I have a truckload of learning to do when it comes to sherry. Thankfully, I had the pleasure of attending a recent-ish sherry seminar featuring a wide range of styles from one producer, Lustau. Presented by Drake McCarthy of Europvin, it had me madly scribbling notes. Like port, sherry is a fortified wine. And, additionally, like port, it is a world unto its own, with different names and styles worthy of separate study. Here are ten things I picked up about sherry from Drake (quotes are his, except for that Shakespeare bit) that will pique your curiosity, and hopefully start you on your own exploration of sherry.

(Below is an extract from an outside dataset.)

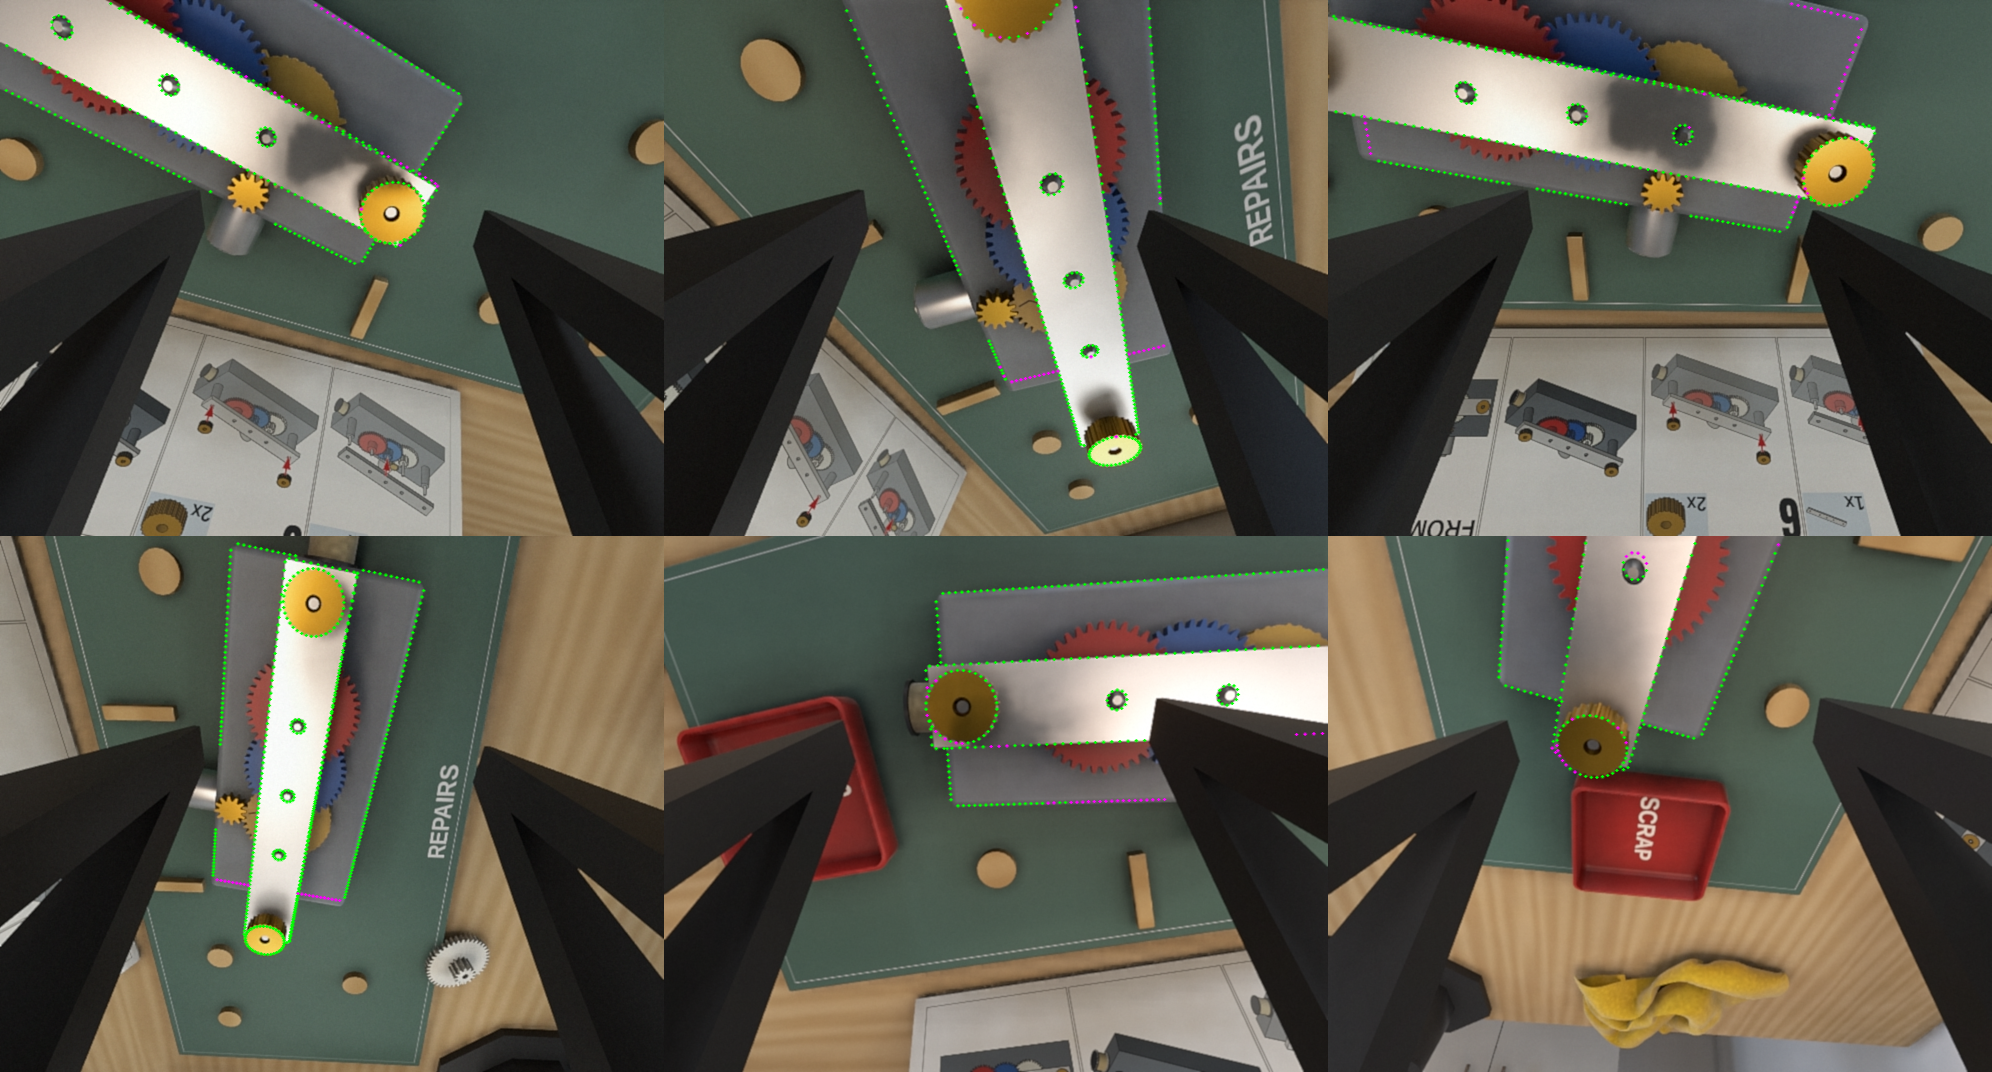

- Smelling and drinking Manzanilla sherry is like “getting hit in the face with sea air.” Its salty tang is perfect for classic tapas like shrimp with garlic. Serve it “Champagne cold”.
- Sherry with sushi? Sure! Try the Almacenista Fino “José Luis Obregon”.
- But surely you can’t enjoy sherry with a steak, particularly a fatty ribeye? If you’ve got the Oloroso “Don Nuño”, yes you can.
- Lustau’s East India Solera sherry is created in a way that attempts to replicate the evaporation of wine in the steamy environment of a ship’s hull during the long voyage to India. The bodega where these sherry casks are stored is their most humid, and its soil floor is watered down to promote a sauna-like atmosphere.
- The soil used in the East India Solera is the same as in bullfighting rings: one that holds moisture well.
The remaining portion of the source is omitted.